While López Obrador avoided revealing his actual position on the issue, he did say that a public consultation should be considered in the decision. In Mexico, the issue of abortion remains controversial and is still rejected by many Mexicans.

“It’s a decision for women,” Lopez Obrador explained one day after the Argentine Senate voted to make abortion legal. “It’s just that matters of this nature should not be decided from above.”

Lopez Obrador’s comments came soon after the Argentine vote was made and journalists in a news conference asked him whether he thought Mexico should take similar action.

Mexico, a majority Roman Catholic nation, is changing in its perception of abortion restrictions.

According to Reuters, “At the end of November, support for abortion stood at 48% in a survey, published by the news organizations El Financiero and Nación321 – a steep rise from the 29% recorded in March. The poll, based on telephone interviews with 410 participants, asked if respondents agreed that “the law should permit a woman the right to abortion.”

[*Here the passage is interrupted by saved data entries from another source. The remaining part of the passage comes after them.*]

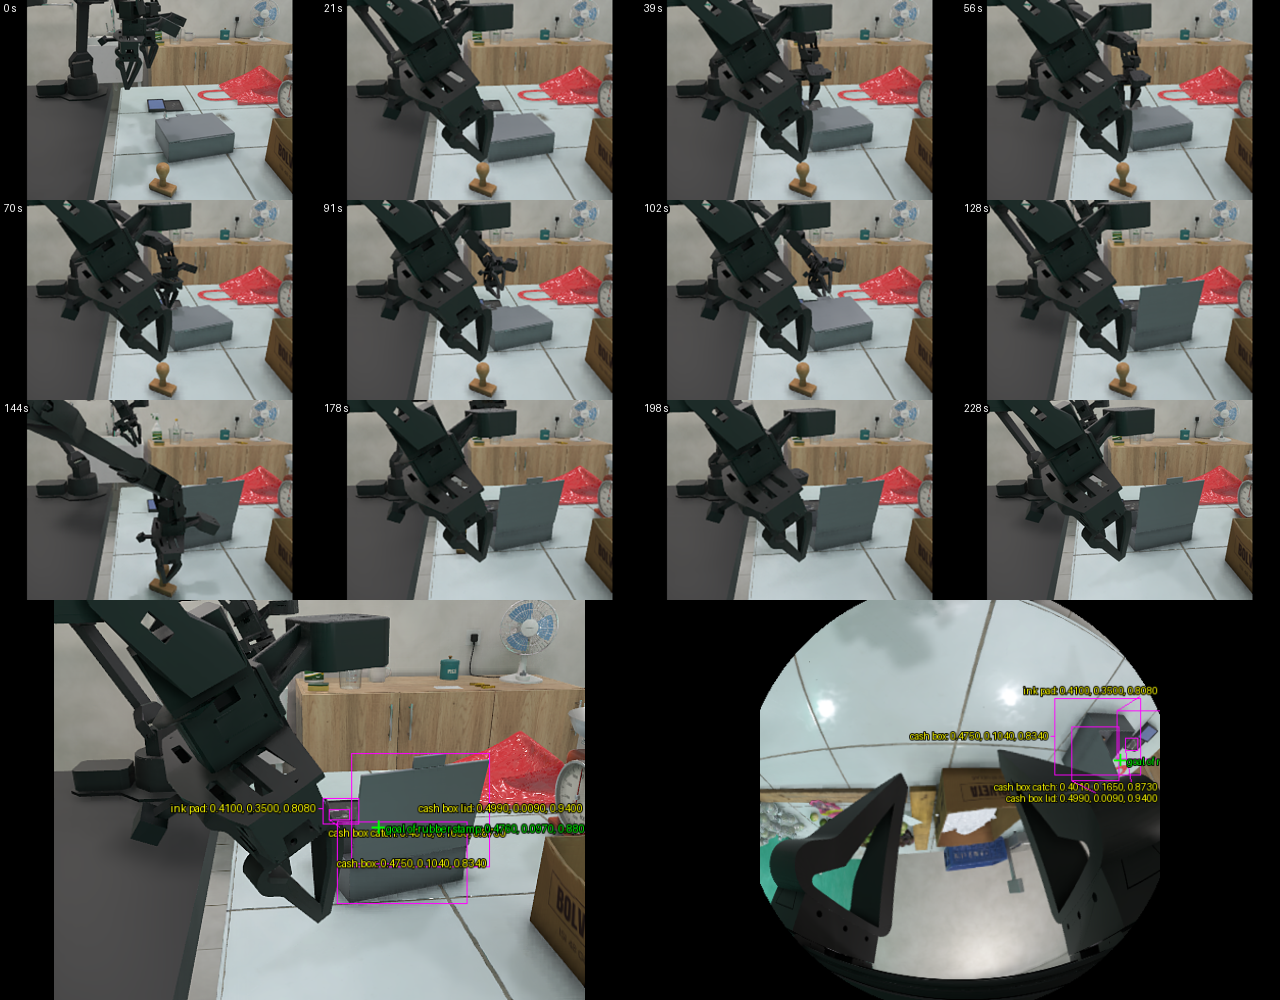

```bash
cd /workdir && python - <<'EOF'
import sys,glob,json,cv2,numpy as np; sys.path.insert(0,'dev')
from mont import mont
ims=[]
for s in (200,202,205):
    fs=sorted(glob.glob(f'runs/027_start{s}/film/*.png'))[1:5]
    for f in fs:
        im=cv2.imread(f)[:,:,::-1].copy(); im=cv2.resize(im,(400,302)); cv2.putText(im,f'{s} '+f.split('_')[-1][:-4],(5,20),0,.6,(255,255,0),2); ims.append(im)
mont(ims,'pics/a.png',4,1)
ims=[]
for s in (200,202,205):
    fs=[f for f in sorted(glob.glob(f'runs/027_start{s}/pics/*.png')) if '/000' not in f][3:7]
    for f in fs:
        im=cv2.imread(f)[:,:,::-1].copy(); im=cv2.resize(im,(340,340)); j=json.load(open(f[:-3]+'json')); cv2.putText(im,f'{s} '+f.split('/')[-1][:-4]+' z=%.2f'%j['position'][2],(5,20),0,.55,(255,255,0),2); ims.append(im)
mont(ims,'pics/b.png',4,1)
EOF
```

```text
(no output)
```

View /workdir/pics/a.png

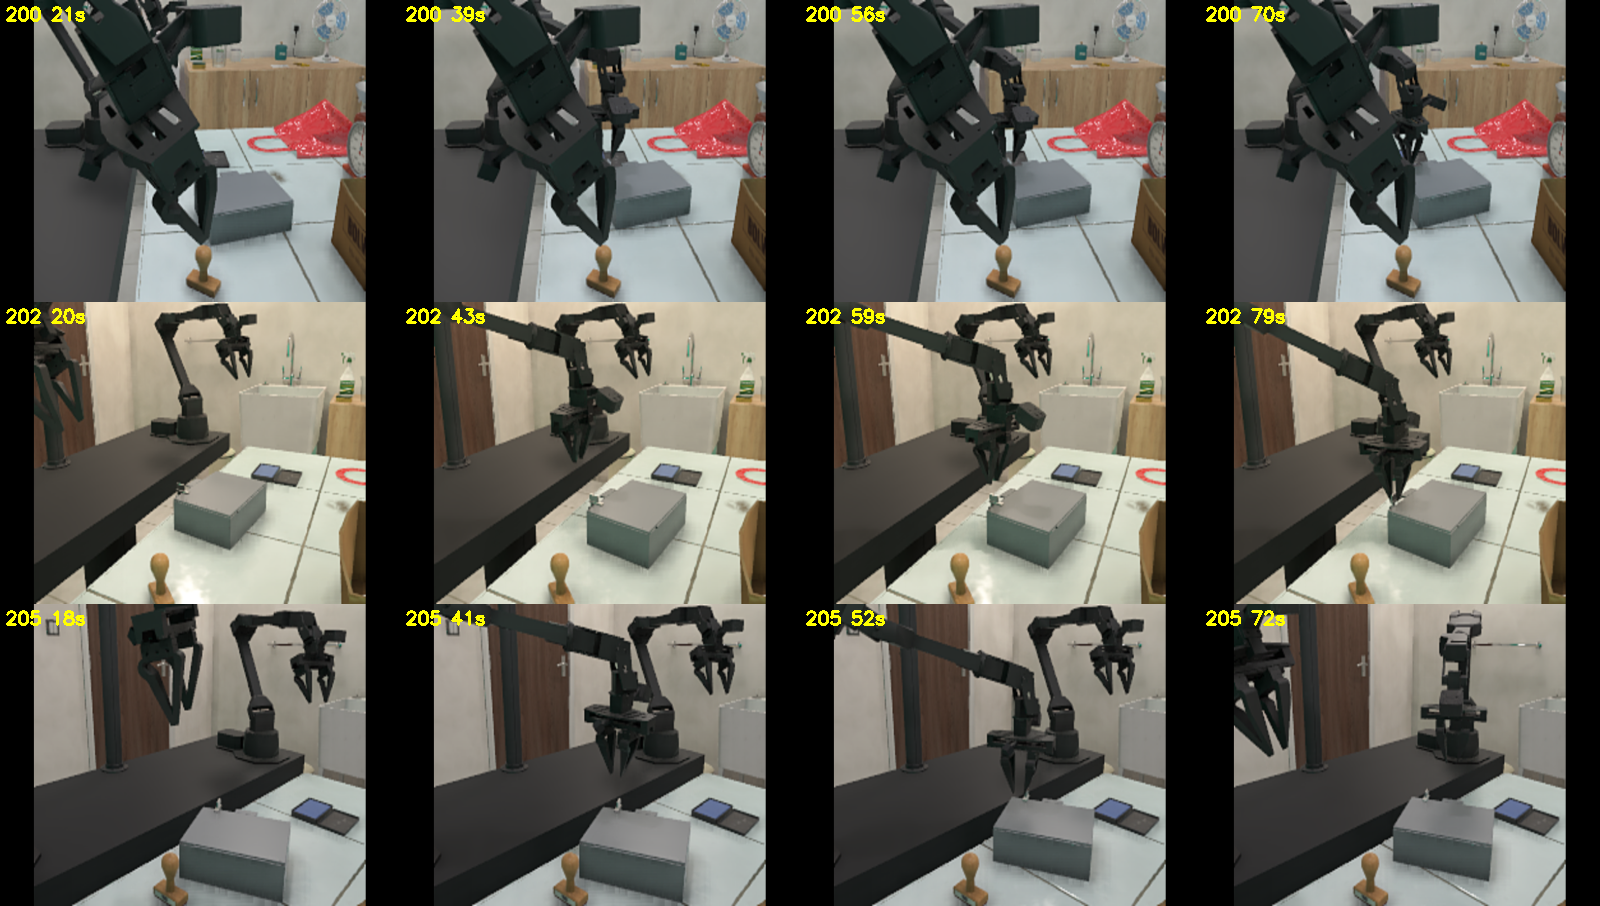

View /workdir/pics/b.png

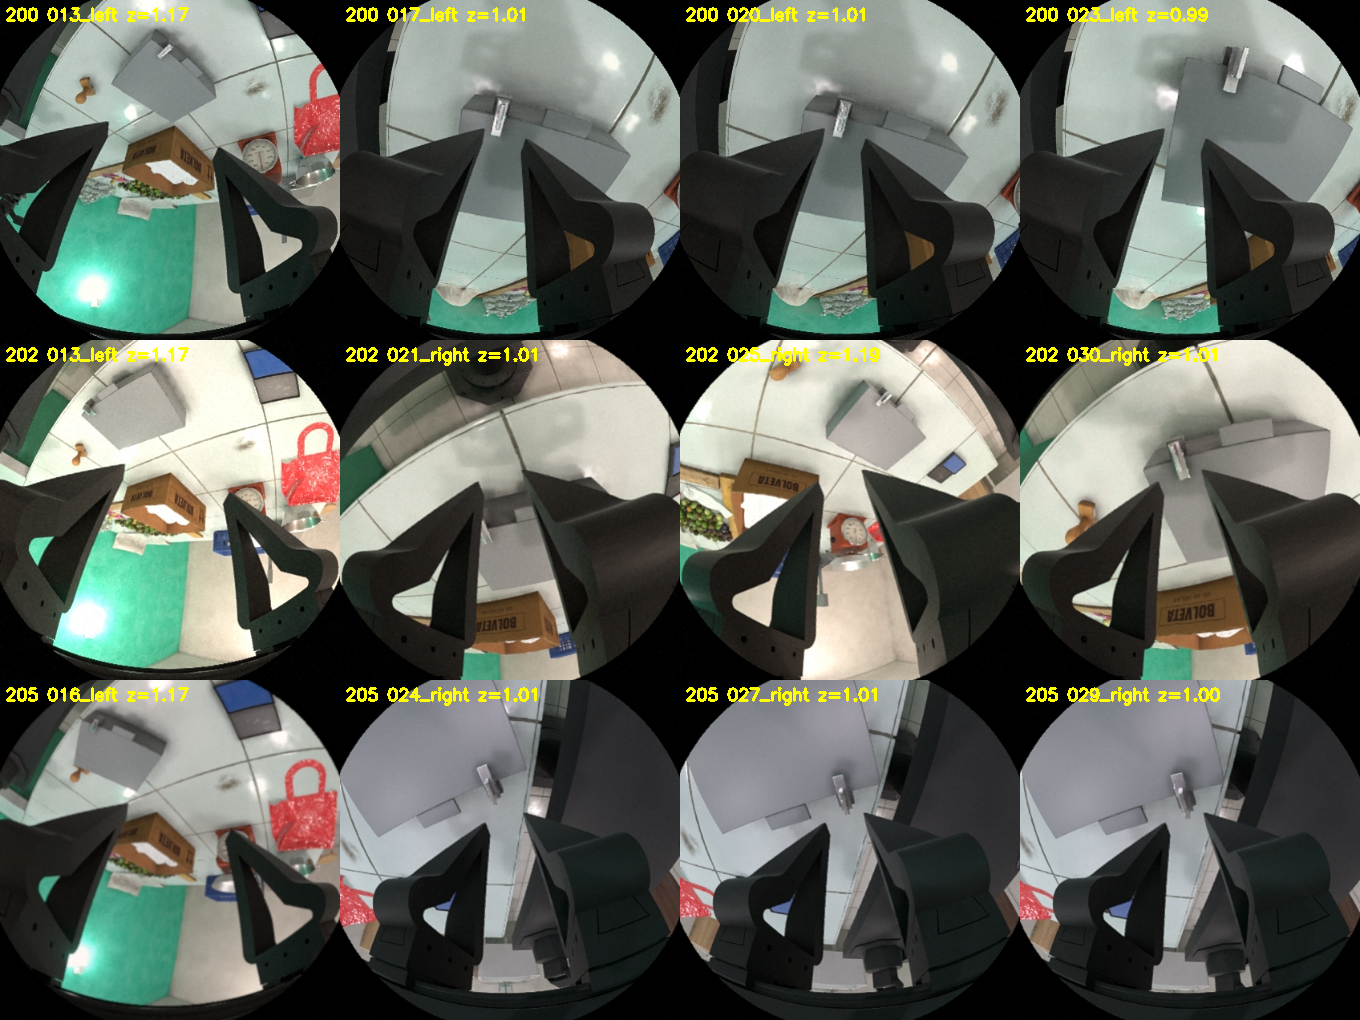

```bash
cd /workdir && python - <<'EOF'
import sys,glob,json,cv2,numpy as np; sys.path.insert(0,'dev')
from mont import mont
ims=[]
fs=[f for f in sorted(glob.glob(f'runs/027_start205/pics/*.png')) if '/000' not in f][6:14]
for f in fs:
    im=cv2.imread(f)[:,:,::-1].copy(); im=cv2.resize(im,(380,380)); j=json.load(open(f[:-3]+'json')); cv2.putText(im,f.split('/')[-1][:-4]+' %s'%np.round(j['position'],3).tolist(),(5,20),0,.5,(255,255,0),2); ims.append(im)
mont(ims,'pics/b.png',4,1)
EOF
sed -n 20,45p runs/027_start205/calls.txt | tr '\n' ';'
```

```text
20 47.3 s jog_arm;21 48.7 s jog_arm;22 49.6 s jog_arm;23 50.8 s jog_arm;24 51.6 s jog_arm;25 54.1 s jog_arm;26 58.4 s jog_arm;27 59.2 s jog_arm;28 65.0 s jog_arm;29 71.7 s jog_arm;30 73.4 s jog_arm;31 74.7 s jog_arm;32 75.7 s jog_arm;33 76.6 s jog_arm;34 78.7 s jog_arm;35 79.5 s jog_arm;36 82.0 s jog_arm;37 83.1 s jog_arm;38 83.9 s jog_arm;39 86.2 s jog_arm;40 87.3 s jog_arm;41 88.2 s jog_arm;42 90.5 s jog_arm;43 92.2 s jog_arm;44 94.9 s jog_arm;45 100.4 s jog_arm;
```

While abortion is legal in Mexico City and the state of Oaxaca, it remains illegal in most of the country with the exception of special circumstances.

According to Reuters, a “nationwide poll published in September 2019 by newspaper El Financiero showed that a woman’s right to abortion only had majority support in Mexico City and Baja California state.”

Sixty-three percent of people who took part in the survey said that they were against abortion rights while 32% were in favor. Fifteen thousand adults took part in the survey.

Various nations in Latin American ban abortion in totality. El Salvador, has in the past sentenced women to up to 40 years in prison. Until recently, only Cuba and Uruguay have allowed women to recieve elective abortions.